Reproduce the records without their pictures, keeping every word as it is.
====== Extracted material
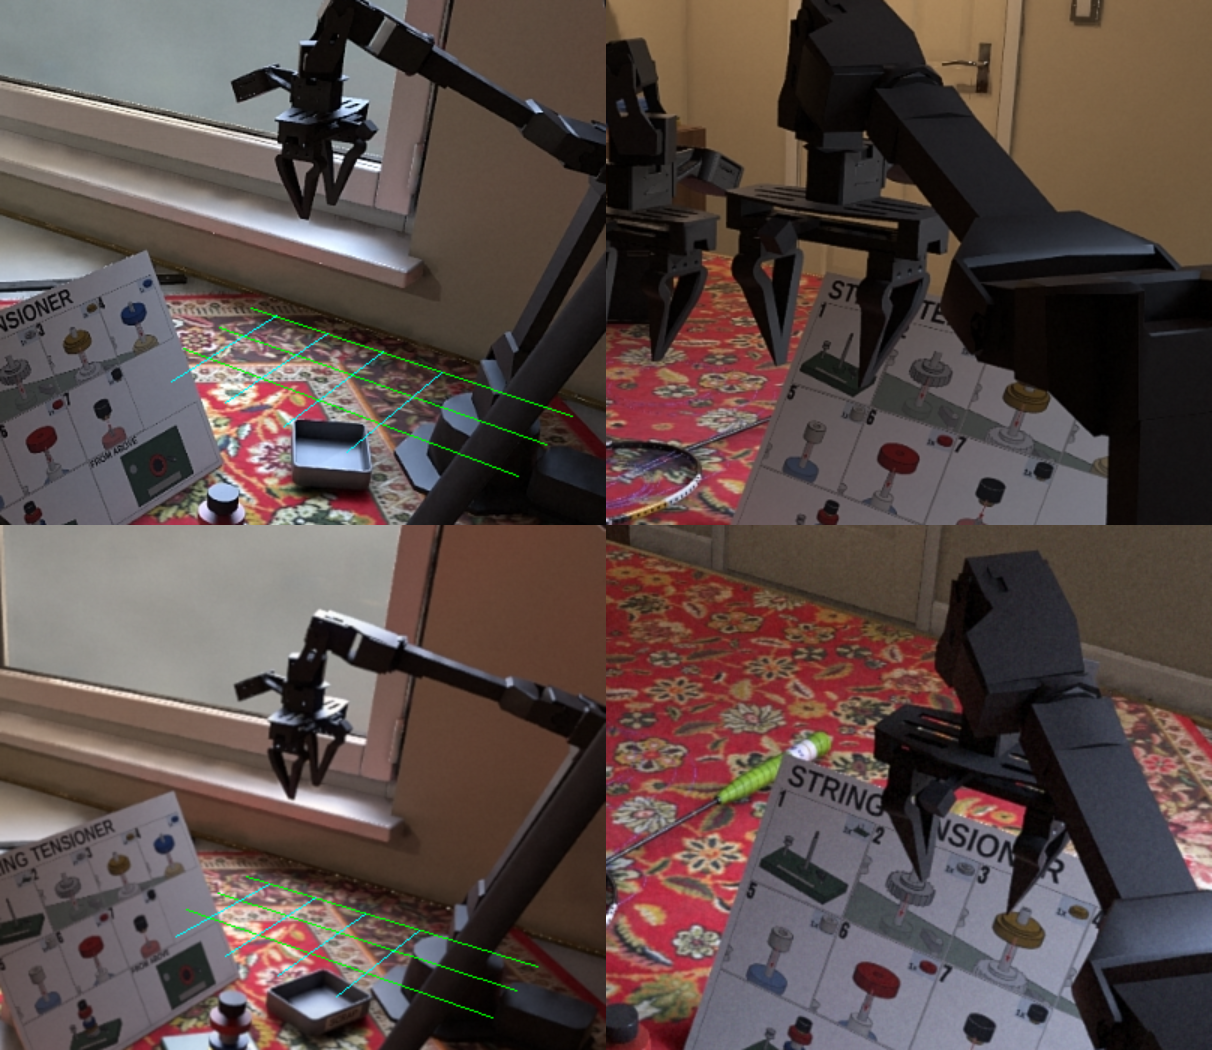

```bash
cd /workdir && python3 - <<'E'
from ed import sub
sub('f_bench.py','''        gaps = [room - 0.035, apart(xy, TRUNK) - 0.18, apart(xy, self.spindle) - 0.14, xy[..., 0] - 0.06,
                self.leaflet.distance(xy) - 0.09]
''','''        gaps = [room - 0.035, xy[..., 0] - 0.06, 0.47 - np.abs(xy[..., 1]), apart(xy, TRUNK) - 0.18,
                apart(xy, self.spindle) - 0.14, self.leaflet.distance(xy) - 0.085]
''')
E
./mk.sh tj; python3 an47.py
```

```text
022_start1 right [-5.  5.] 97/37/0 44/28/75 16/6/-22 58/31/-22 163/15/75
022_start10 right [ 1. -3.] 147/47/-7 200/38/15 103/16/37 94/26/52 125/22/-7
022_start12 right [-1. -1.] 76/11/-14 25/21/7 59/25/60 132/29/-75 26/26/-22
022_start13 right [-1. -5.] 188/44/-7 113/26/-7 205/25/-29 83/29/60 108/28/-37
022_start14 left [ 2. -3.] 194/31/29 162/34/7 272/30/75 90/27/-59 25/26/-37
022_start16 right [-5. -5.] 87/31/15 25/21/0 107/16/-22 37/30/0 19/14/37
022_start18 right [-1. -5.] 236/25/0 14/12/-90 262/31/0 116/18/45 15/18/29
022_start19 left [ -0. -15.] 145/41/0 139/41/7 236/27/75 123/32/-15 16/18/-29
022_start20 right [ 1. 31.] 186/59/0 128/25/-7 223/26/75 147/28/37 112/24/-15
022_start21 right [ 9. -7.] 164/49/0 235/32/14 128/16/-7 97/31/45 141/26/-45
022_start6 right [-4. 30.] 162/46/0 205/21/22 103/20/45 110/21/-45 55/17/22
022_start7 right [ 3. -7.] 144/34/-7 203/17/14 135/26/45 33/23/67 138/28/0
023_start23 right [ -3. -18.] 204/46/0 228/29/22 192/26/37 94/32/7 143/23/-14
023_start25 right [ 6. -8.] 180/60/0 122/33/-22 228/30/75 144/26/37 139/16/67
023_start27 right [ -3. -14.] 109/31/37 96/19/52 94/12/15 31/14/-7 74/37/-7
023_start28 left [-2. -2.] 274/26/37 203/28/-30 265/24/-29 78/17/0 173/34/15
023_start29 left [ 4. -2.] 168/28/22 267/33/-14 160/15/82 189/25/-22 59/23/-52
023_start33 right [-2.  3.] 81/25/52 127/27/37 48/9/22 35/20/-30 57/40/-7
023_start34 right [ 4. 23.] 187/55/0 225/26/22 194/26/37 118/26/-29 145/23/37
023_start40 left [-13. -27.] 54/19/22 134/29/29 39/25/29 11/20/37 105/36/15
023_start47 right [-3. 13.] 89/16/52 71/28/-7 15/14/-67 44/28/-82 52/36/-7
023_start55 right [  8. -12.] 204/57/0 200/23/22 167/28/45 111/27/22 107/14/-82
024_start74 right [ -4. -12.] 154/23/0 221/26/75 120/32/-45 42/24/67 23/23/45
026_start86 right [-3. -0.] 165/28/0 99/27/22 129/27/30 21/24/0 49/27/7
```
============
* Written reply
```bash
cd /workdir && python3 - <<'E'
from ed import sub
sub('f_bench.py','''        gaps = [room - 0.035, apart(xy, TRUNK) - 0.18, apart(xy, self.spindle) - 0.14, xy[..., 0] - 0.06,
                self.leaflet.distance(xy) - 0.09]
''','''        gaps = [room - 0.035, xy[..., 0] - 0.06, 0.47 - np.abs(xy[..., 1]), apart(xy, TRUNK) - 0.18,
                apart(xy, self.spindle) - 0.14, self.leaflet.distance(xy) - 0.085]
''')
E
./mk.sh tj; python3 an47.py
```

```text
022_start1 right [-5.  5.] 97/37/0 44/28/75 16/6/-22 58/31/-22 163/15/75
022_start10 right [ 1. -3.] 147/47/-7 200/38/15 103/16/37 94/26/52 125/22/-7
022_start12 right [-1. -1.] 76/11/-14 25/21/7 59/25/60 132/29/-75 26/26/-22
022_start13 right [-1. -5.] 188/44/-7 113/26/-7 205/25/-29 83/29/60 108/28/-37
022_start14 left [ 2. -3.] 194/31/29 162/34/7 272/30/75 90/27/-59 25/26/-37
022_start16 right [-5. -5.] 87/31/15 25/21/0 107/16/-22 37/30/0 19/14/37
022_start18 right [-1. -5.] 236/25/0 14/12/-90 262/31/0 116/18/45 15/18/29
022_start19 left [ -0. -15.] 145/41/0 139/41/7 236/27/75 123/32/-15 16/18/-29
022_start20 right [ 1. 31.] 186/59/0 128/25/-7 223/26/75 147/28/37 112/24/-15
022_start21 right [ 9. -7.] 164/49/0 235/32/14 128/16/-7 97/31/45 141/26/-45
022_start6 right [-4. 30.] 162/46/0 205/21/22 103/20/45 110/21/-45 55/17/22
022_start7 right [ 3. -7.] 144/34/-7 203/17/14 135/26/45 33/23/67 138/28/0
023_start23 right [ -3. -18.] 204/46/0 228/29/22 192/26/37 94/32/7 143/23/-14
023_start25 right [ 6. -8.] 180/60/0 122/33/-22 228/30/75 144/26/37 139/16/67
023_start27 right [ -3. -14.] 109/31/37 96/19/52 94/12/15 31/14/-7 74/37/-7
023_start28 left [-2. -2.] 274/26/37 203/28/-30 265/24/-29 78/17/0 173/34/15
023_start29 left [ 4. -2.] 168/28/22 267/33/-14 160/15/82 189/25/-22 59/23/-52
023_start33 right [-2.  3.] 81/25/52 127/27/37 48/9/22 35/20/-30 57/40/-7
023_start34 right [ 4. 23.] 187/55/0 225/26/22 194/26/37 118/26/-29 145/23/37
023_start40 left [-13. -27.] 54/19/22 134/29/29 39/25/29 11/20/37 105/36/15
023_start47 right [-3. 13.] 89/16/52 71/28/-7 15/14/-67 44/28/-82 52/36/-7
023_start55 right [  8. -12.] 204/57/0 200/23/22 167/28/45 111/27/22 107/14/-82
024_start74 right [ -4. -12.] 154/23/0 221/26/75 120/32/-45 42/24/67 23/23/45
026_start86 right [-3. -0.] 165/28/0 99/27/22 129/27/30 21/24/0 49/27/7
```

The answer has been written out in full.